Eu sinto um vazio - sim, um grande vazio - quando você me olha e decide virar para o lado ou prefere não digitar nada, quando dá meia a volta e vai por outra rua, quando me olha desinteressado ou sem fluidez.
Eu sinto como se eu me jogasse dentro de um poço, prestes a ficar ali pelo resto da minha vida, porque parte de mim foi-se junto a você. Eu me perdi aí dentro e estou disposta a nunca mais achar a saída, porque eu não quero não ter nada que me ligue a você. Que seja um fio, uma carta, um telefone, um texto, um post-it, eu só quero algo que me faça ser sua.

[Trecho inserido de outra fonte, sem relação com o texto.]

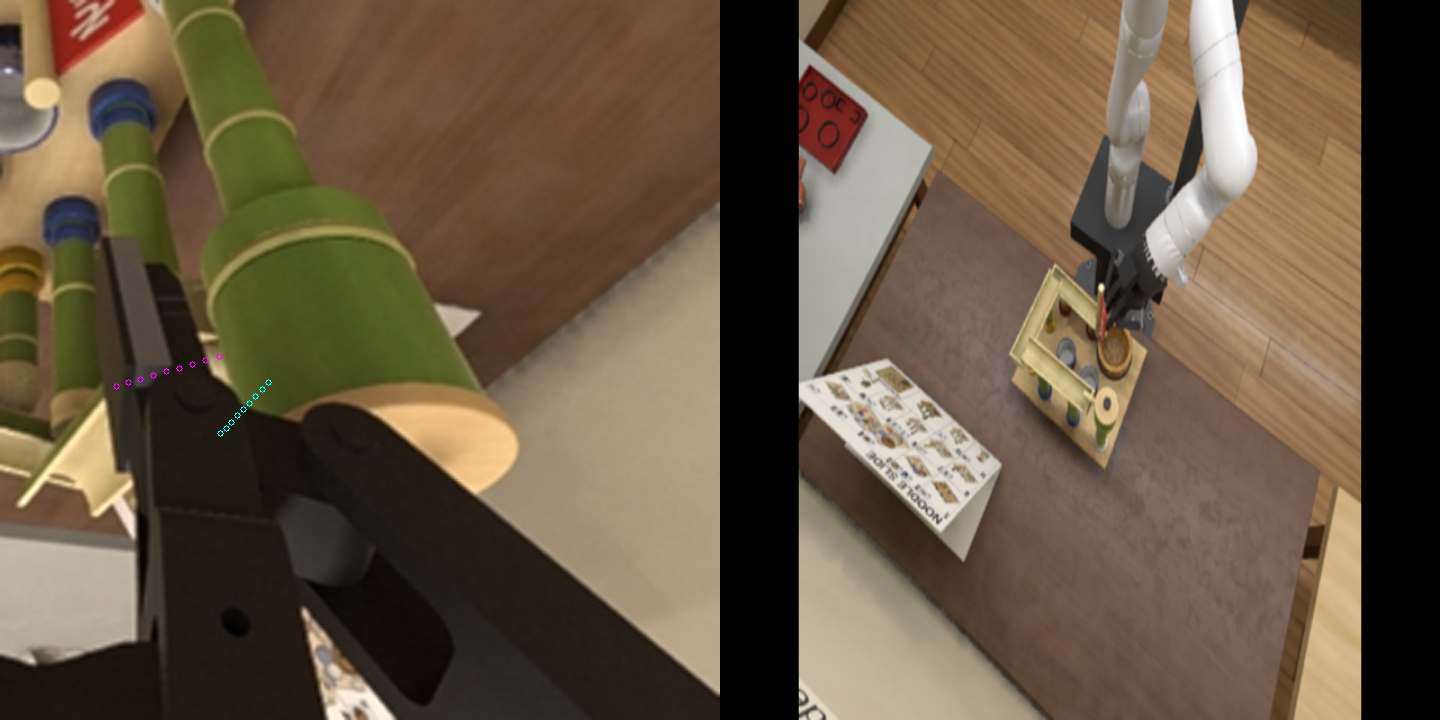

Sua até o mundo acabar, ou nossos corpos serem enterrados ou jogados ao mar. Eu confesso que o amor sempre me foi algo fantasioso, e achava que era como os dos contos de fada, achava que o amor não machucasse. Mas ele machuca sim, ele queima, ele nos mata às vezes. Se a gente deixar, ele no transforma em pessoas ruins. Mas não é isso, meu amor, não é isso que eu quero, nem desejo a nós.
Seu toque, seu perfume, seu cuidar faz com que eu me sinta viva e quando não tenho isso, eu morro. Eu morro sim, e me sinto fraca e frágil. Você me deixa forte, me faz ser uma muralha, e quando não está ao meu lado me sinto um gelo perto de uma lareira. Derretendo... sangrando... morrendo.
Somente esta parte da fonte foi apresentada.